Before stepping into any technical slot canyon in Zion, I had to absorb a mantra repeated by countless rangers before the shutdown hollowed out their ranks: “Rescue is not a certainty. Your safety is your responsibility.” That phrase now carries the weight of a stone tablet. The canyons here—Behunin, Pine Creek, The Narrows, Keyhole—demand a skillset that cannot be improvised. All group members must know how to belay, ascend a rope, create extra friction on a rappel device, and evaluate natural anchors as if their lives depend on it, because they do. Gear checks are not suggestions; they are the difference between a story you tell at dinner and a body bag.

Weather awareness is a non‑negotiable ritual. I developed the habit of studying flash flood potential forecasts with the same intensity my grandfather once studied crop almanacs. A sudden deluge miles away can funnel into these slots with the force of a freight train, transforming a serene passage into a roaring, debris-filled vein. The NPS advises adjusting plans when bad weather approaches, but without on-site staff to issue warnings, the responsibility now falls entirely on the visitor to read the sky and the water.

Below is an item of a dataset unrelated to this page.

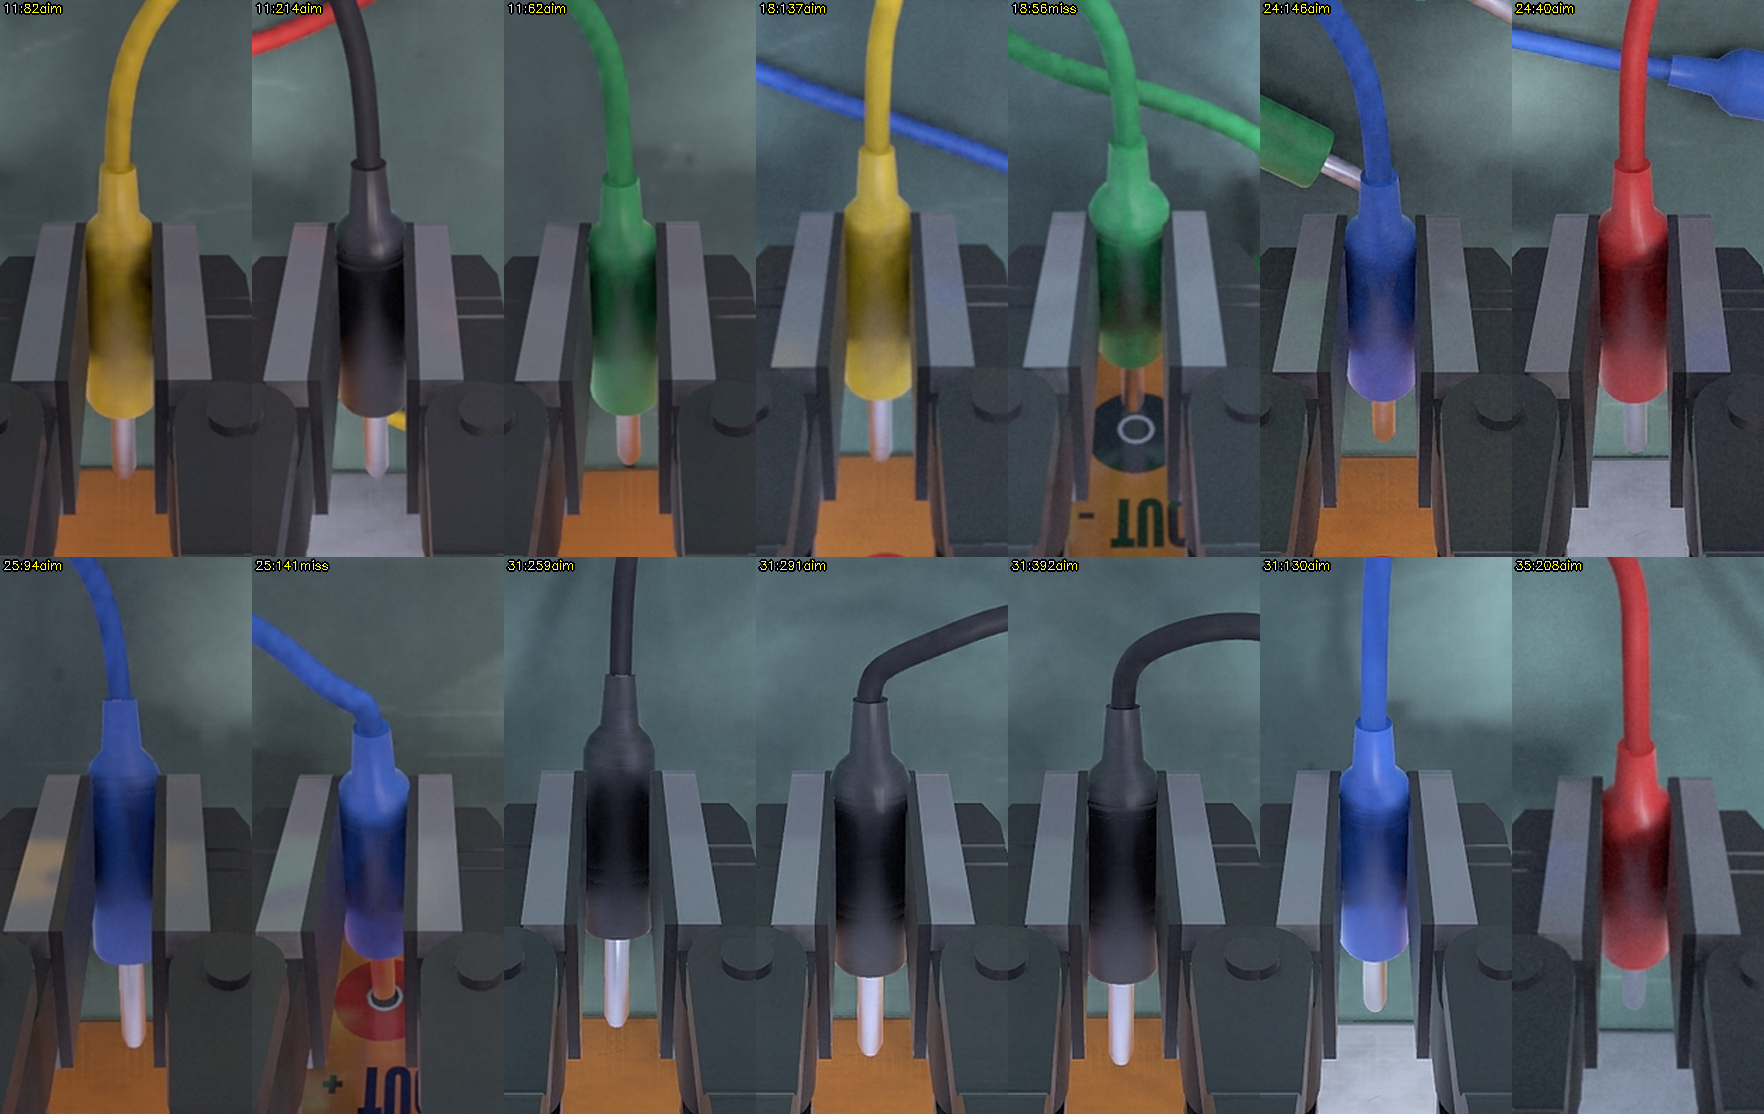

Permits have become both a bureaucratic thread and a lifeline. Zion requires them for every technical canyoneering trip, including routes that bleed into the Left Fork of North Creek. The permit is not just a ticket; it’s a breadcrumb trail for rangers who may need to find you. I picked mine up at the Zion Canyon Visitor Center the day before my descent, a small rectangle of paper that felt, in the palm of my hand, as precious as a talisman. The ranger on duty—one of the few still smiling behind the counter—reminded me to carry it at all times and to never, ever go alone. Technical canyons with ropes are a collective endeavor. Even the most hardened soloists need a partner to call for help when the stone decides to remind you of your fragility.

a-close-call-in-zion-s-behunin-canyon-amid-the-park-shutdown-image-2

Group sizes are deliberately capped. For canyons like The Left Fork, Orderville, Keyhole, Pine Creek, and the Virgin River Narrows, the maximum is a dozen souls; everywhere else, just six. This isn’t arbitrary number play—it’s about minimizing impact and ensuring that in a crisis, chaos doesn’t multiply. I also heeded the wisdom of starting at first light. Navigating steep, polished terrain after dark is like trying to read a book with your fingertips while the pages are on fire. Shadows swallow footholds, and what was a manageable scramble becomes a geometry of risk.

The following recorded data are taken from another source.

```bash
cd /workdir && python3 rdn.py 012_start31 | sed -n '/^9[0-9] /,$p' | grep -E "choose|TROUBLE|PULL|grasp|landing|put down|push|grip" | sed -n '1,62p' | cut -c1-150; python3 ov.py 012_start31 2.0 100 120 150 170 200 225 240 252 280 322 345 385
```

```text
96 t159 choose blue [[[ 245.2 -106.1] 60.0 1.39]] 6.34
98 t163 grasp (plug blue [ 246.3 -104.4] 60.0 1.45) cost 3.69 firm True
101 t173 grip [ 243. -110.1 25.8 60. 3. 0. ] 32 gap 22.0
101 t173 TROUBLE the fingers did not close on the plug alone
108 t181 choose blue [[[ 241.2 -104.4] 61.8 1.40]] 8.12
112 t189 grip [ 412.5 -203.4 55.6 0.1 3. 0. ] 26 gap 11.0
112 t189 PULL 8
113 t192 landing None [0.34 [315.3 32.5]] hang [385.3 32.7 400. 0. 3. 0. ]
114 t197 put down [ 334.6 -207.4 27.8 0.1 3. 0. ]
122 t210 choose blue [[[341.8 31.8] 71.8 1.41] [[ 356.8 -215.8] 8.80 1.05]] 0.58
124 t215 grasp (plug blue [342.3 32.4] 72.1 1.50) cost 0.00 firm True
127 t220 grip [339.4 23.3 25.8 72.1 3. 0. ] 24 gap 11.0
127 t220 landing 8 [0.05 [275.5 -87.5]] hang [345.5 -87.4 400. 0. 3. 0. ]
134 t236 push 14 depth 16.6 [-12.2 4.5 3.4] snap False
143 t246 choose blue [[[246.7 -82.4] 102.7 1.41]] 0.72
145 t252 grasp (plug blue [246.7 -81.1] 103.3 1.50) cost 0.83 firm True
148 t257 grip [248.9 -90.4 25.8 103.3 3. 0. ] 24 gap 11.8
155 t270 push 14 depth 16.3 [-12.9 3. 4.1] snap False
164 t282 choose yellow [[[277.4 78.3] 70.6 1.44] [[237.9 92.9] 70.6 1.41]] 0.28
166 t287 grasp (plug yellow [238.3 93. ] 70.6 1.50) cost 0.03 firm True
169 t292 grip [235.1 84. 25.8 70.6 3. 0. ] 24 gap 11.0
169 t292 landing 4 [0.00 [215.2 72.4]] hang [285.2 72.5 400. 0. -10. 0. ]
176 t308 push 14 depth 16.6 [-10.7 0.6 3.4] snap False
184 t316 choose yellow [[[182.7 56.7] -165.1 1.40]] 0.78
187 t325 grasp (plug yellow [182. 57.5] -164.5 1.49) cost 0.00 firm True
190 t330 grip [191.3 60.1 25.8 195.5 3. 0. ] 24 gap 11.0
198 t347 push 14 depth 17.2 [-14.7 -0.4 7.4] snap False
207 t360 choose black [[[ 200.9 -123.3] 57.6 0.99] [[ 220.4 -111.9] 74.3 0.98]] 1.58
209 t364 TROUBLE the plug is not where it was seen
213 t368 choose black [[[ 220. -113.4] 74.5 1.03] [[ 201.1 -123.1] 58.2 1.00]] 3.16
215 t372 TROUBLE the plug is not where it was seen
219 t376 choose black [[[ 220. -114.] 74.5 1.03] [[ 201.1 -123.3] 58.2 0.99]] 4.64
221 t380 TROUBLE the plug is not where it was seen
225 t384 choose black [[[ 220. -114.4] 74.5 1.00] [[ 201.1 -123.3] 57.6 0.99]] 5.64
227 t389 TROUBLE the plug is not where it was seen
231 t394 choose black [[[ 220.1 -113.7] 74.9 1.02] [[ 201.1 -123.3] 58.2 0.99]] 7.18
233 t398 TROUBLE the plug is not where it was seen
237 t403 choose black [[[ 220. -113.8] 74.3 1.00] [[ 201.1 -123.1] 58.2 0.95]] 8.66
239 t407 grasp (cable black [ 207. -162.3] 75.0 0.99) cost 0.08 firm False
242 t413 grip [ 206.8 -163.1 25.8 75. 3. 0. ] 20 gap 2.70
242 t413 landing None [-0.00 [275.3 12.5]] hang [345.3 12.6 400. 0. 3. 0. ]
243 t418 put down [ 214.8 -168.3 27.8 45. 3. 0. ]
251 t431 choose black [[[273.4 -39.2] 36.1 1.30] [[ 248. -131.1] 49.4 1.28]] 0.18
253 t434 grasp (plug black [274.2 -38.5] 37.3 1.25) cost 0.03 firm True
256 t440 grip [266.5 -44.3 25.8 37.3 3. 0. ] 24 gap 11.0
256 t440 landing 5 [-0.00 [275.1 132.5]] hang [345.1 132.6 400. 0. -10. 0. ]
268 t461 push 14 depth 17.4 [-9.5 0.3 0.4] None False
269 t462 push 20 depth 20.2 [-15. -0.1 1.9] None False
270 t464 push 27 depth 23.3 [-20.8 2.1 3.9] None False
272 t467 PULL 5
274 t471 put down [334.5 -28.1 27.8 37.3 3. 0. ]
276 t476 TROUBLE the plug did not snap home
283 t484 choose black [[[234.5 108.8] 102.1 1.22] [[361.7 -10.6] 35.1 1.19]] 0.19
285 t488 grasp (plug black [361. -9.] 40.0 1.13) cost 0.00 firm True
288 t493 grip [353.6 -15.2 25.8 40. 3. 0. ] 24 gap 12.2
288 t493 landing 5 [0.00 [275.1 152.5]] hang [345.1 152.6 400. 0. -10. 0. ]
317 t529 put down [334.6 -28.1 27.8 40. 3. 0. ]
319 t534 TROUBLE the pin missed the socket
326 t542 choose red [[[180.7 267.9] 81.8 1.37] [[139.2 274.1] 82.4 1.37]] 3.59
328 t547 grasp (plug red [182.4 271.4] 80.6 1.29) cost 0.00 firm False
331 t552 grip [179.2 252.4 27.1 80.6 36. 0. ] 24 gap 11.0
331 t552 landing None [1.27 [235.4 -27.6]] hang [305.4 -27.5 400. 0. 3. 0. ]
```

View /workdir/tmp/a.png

Reflecting on the Behunin rescue, I realize how thin the margin was between a cautionary tale and a memorial. The helicopter’s hoist cable, glowing silver in the sun, must have looked to that fallen canyoneer like a filament of pure hope spooling down from the sky. But hope is not a plan. As the shutdown grinds on, that lesson crystallizes with every startling statistic. National parks have always been landscapes of awe and humility, but right now they also feel like a mirror reflecting our own preparedness—or lack thereof. The sandstone doesn’t soften for a depleted ranger force, and the water doesn’t pause for a budget impasse.

So, if you’re reading this and dreaming of Zion’s sinuous gorges, please listen to the echoes of recent rescues. Let them be your compass. Check your gear, read the sky, beg, borrow, or rent a skilled partner, and treat your permit like a sacred contract. The canyons will still be there, timeless and indifferent, but we are the ones who must arrive ready to dance with the stone without assuming the music will ever wait for us.